Data Governance succeeds in practice, not in presentations. Stop PowerPointing. Start smart experiments and pilots. Actually govern something. Rest assured: You'll figure out the rest.

There's a special corner of corporate hell reserved for 400-slide decks on data governance—dense with frameworks, maturity models, and color-coded hierarchies of accountability. These decks are polished. They are sophisticated. And they are utterly useless.

Because none of it makes data usable.

That's the point of governance. Not compliance theatre. Not process for process's sake. Not another acronym to print on the org chart. Governance means making data usable—discoverable, trustworthy, secure, and relevant. The problem is, most companies try to govern data before they even know what data they have or how it should serve their goals. It's like designing traffic laws for a city that hasn't poured a single road.

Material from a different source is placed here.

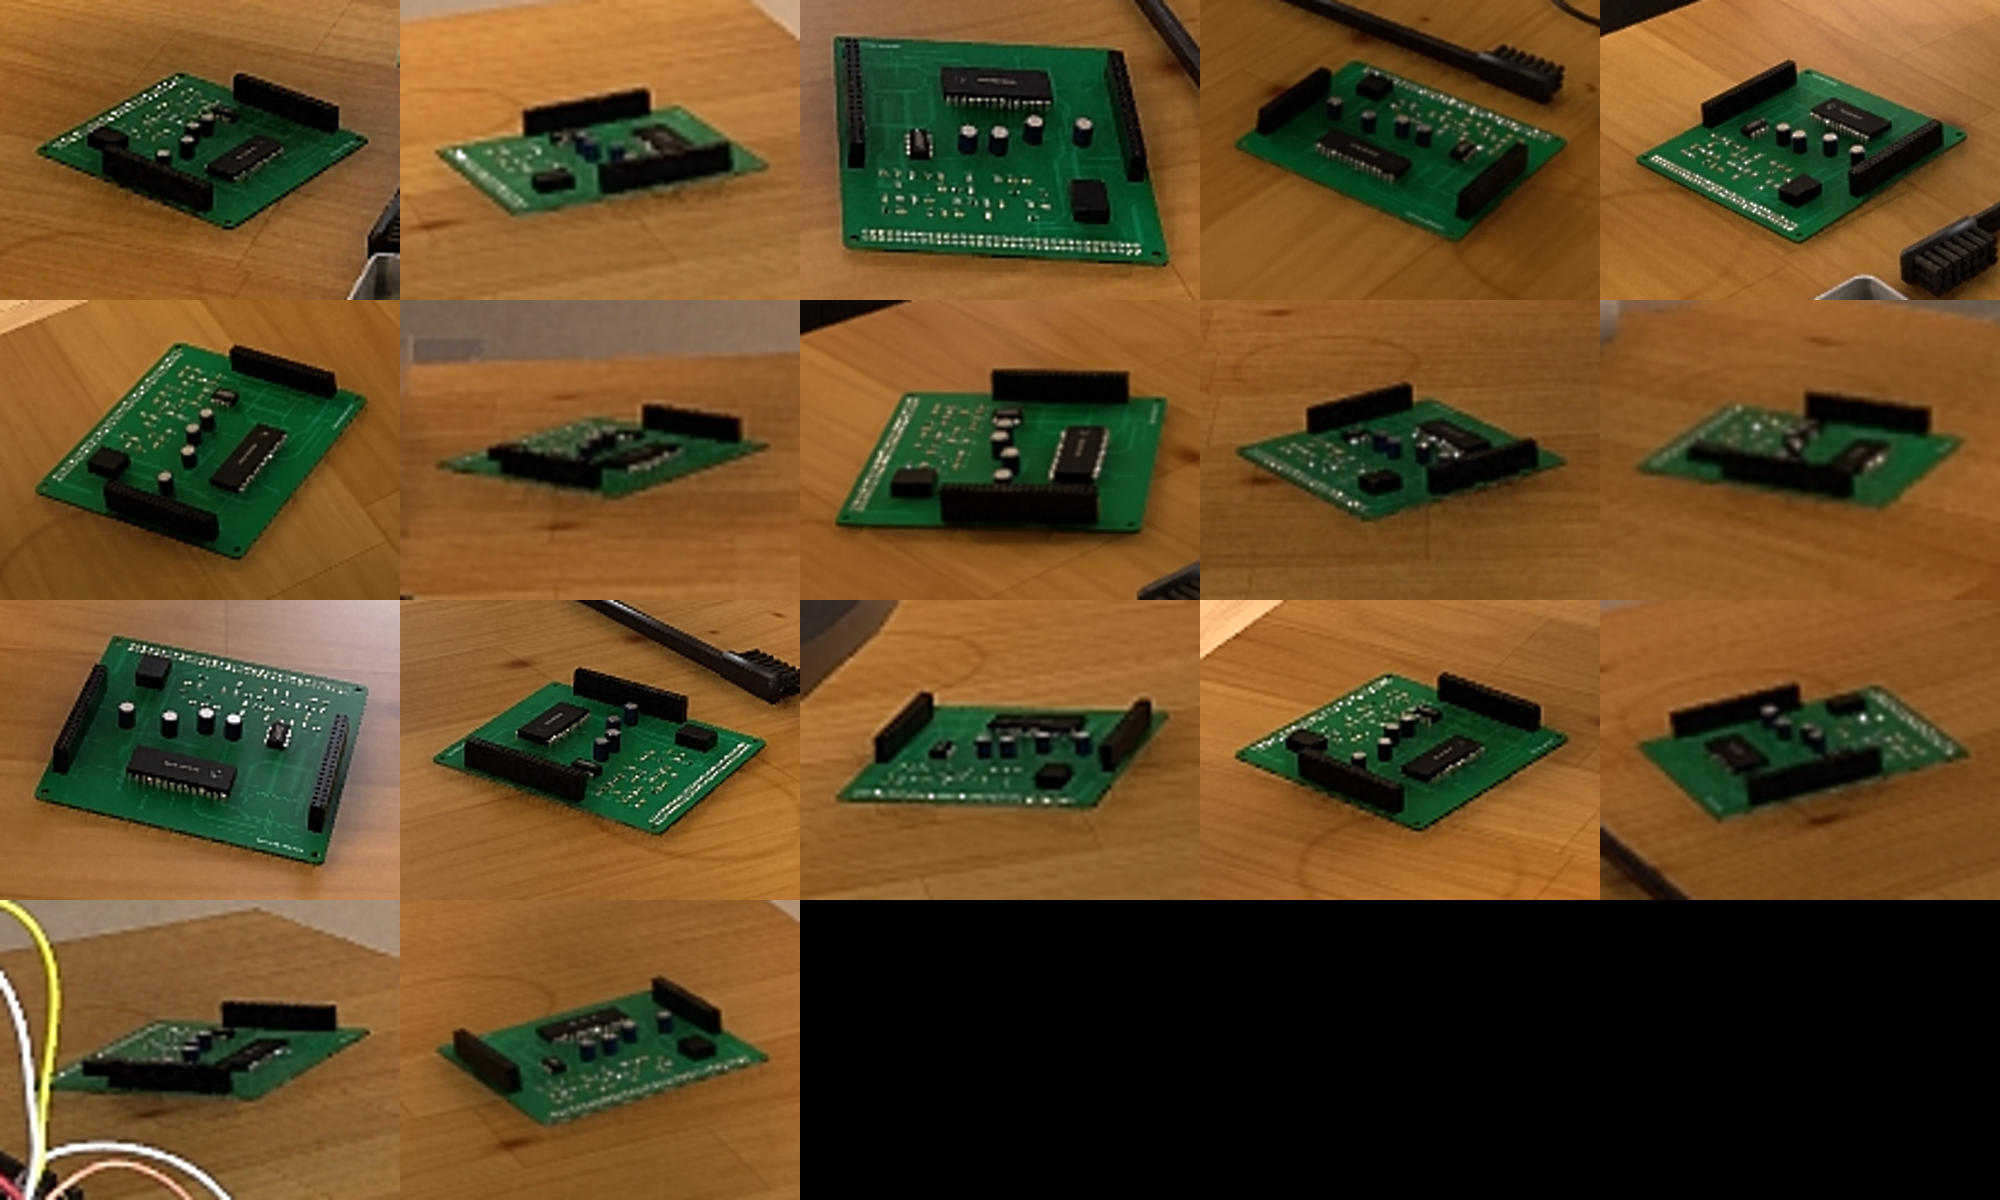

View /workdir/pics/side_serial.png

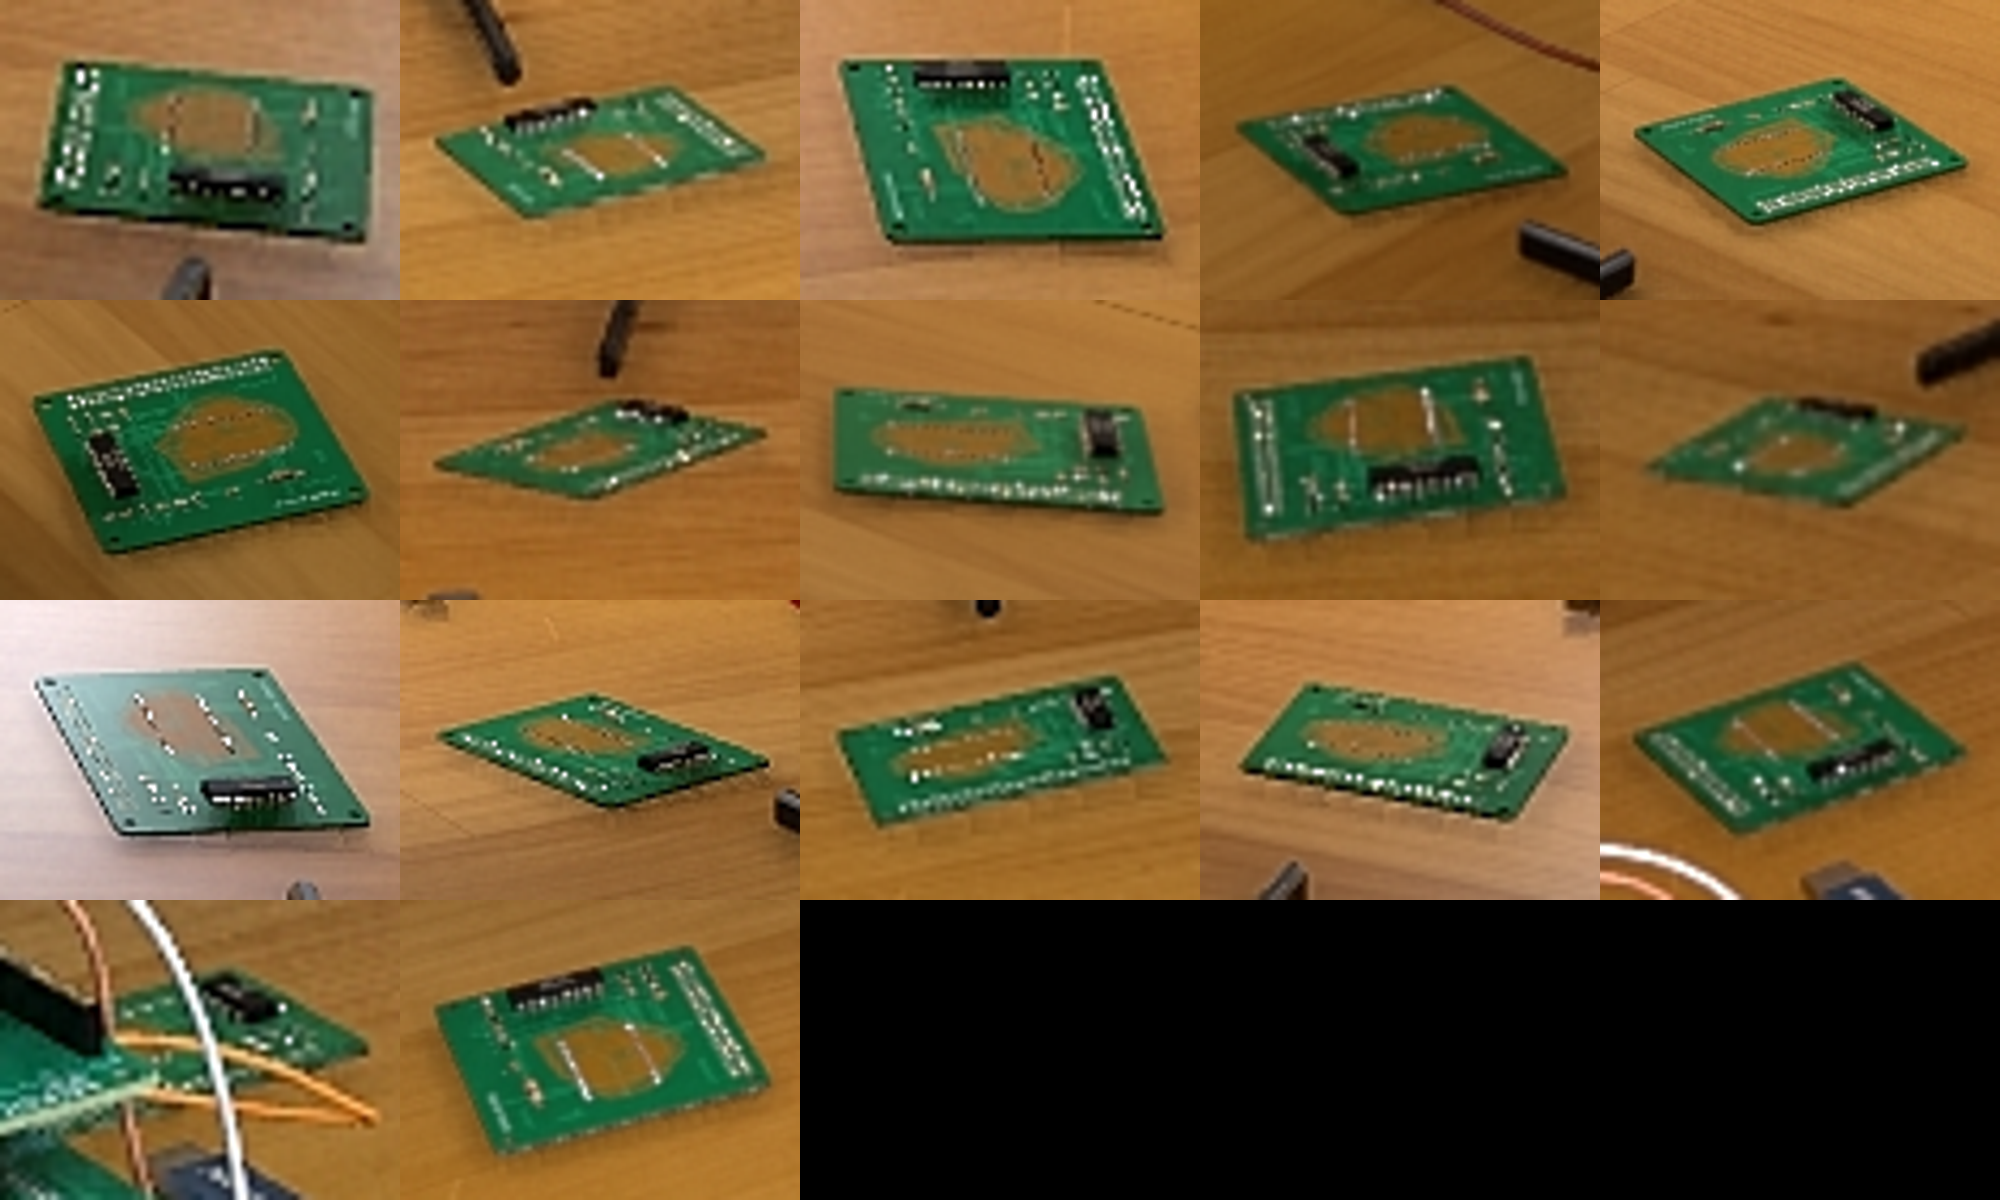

Want to know how to make your data usable? Build a product, like a dashboard or forecast. Notice what's broken. Ask why three teams define "active user" or "product color" in five different ways. Then fix it and define future responsibilities along the way. That's effective governance: not abstract, but deeply operational.

And yet, over and over, executives are sold on "starting with strategy." And to be clear: Of course you need a map before the journey! But don't mistake drafting the perfect atlas for actually leaving your driveway. It may feel safe and smart, but it’s actually stalling your progress—a perfect example of opportunity cost in action, choosing PowerPoint evolution over actual progress.

The teams that succeed start with a clear initial plan, solve real problems, and relentlessly refine as they go. They publish a shared glossary. They agree on some metrics. They log a dataset, clean it up, and make it searchable. Then they do it again. It's boring. It's gritty. And it works. This incremental approach creates positive externalities across the organization, compounding like interest over time.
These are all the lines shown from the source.